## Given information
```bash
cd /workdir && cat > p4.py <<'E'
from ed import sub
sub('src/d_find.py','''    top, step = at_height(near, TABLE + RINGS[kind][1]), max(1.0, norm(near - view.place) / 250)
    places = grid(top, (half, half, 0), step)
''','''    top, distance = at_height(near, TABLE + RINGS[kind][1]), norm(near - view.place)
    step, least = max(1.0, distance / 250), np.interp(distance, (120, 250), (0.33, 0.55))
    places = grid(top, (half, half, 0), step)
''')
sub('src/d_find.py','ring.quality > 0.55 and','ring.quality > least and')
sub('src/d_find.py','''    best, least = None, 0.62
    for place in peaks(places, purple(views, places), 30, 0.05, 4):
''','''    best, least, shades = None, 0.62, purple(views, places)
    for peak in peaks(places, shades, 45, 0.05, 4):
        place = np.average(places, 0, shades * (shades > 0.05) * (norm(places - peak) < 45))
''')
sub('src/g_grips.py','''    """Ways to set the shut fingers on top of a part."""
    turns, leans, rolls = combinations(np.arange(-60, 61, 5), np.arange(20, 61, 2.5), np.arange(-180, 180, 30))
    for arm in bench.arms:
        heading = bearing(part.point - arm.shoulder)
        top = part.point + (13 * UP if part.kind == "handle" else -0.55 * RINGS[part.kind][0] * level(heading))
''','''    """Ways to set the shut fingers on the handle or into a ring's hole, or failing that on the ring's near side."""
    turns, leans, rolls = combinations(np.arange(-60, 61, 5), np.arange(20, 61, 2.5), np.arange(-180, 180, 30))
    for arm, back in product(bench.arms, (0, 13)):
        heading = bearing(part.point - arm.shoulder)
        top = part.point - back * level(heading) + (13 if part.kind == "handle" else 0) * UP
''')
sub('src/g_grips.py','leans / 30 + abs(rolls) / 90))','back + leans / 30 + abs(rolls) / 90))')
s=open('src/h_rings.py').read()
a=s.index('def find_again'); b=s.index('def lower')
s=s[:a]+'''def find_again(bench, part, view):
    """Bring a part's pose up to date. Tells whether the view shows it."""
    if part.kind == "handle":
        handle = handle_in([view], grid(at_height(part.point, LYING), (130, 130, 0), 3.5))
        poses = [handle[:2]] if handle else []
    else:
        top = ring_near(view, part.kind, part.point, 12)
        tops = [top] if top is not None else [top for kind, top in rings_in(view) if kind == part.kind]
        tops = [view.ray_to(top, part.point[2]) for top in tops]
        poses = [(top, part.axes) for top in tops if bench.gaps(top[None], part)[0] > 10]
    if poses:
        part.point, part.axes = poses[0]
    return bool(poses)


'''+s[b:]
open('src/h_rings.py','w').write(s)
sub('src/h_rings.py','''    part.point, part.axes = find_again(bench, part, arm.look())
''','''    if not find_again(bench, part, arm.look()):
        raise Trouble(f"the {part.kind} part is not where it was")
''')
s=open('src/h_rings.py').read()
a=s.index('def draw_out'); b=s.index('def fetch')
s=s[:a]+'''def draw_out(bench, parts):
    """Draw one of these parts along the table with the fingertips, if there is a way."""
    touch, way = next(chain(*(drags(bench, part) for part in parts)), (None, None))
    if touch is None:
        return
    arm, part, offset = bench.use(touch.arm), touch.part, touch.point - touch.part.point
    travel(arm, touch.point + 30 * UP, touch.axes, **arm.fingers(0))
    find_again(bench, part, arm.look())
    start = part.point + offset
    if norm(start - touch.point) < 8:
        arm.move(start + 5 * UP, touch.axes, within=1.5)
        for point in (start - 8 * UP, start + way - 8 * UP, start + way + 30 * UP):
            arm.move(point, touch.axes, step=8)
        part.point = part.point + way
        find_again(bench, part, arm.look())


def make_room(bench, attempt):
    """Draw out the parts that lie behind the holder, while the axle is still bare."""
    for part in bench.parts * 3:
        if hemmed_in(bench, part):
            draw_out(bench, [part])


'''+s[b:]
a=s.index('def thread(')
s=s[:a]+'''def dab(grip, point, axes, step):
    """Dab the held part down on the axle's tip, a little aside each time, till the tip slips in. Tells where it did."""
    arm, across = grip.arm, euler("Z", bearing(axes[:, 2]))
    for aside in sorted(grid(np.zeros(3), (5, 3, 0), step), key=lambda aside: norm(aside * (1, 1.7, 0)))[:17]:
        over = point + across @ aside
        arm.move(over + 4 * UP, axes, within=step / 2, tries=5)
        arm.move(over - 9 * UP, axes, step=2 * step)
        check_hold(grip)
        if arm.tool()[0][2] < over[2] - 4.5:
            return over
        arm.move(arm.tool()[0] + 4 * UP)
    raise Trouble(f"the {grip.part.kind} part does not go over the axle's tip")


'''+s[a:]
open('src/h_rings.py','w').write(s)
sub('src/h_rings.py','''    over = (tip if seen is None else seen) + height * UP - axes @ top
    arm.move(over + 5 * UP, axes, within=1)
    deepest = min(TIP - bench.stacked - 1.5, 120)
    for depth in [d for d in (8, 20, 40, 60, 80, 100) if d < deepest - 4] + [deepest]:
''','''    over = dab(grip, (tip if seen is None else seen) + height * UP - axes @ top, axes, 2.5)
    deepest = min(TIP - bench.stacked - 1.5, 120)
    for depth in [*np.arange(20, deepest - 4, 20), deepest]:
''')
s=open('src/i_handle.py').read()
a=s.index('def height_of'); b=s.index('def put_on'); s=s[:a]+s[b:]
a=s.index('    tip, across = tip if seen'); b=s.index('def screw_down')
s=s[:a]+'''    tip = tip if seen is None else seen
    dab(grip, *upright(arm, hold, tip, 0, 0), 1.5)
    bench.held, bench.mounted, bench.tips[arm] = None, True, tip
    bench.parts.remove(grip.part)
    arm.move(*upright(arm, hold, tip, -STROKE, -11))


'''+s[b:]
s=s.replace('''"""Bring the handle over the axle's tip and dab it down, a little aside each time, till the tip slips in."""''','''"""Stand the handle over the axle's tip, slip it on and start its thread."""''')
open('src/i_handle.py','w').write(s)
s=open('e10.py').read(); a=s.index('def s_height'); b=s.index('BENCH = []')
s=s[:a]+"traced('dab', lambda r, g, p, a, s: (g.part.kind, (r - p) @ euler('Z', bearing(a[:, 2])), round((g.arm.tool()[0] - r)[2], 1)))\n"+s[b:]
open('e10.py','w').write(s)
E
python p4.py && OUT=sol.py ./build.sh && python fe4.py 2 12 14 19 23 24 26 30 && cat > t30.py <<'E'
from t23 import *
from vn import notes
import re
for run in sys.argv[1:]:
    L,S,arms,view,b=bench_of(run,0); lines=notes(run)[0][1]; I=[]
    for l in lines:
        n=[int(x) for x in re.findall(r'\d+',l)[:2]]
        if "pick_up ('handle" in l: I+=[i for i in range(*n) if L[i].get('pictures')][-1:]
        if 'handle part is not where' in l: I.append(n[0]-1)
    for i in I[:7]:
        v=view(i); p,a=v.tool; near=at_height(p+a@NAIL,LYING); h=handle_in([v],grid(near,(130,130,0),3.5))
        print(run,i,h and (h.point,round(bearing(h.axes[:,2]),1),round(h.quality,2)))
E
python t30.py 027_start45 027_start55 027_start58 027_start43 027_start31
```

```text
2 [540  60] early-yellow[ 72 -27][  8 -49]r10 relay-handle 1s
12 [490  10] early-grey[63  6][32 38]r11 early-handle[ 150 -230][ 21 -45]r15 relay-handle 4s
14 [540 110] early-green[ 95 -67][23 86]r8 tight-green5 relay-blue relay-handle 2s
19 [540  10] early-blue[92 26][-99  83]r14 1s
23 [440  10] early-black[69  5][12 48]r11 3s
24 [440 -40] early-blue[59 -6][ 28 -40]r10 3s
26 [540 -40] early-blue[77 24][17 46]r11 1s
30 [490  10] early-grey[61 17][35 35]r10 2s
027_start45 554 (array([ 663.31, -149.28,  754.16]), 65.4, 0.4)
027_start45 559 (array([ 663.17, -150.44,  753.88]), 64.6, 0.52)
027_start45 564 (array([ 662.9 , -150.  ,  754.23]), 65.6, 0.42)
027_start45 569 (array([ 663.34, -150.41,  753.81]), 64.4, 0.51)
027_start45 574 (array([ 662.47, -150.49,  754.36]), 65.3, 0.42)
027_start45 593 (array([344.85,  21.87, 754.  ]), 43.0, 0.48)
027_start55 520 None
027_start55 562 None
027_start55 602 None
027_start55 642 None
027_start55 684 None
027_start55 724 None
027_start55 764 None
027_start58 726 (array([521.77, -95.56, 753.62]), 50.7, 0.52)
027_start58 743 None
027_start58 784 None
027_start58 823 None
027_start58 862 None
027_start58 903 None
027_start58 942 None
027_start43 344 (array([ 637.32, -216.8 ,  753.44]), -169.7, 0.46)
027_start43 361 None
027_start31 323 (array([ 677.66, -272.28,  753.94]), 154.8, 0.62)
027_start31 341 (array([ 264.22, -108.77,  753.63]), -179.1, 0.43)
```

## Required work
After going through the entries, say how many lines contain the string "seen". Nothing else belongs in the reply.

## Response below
4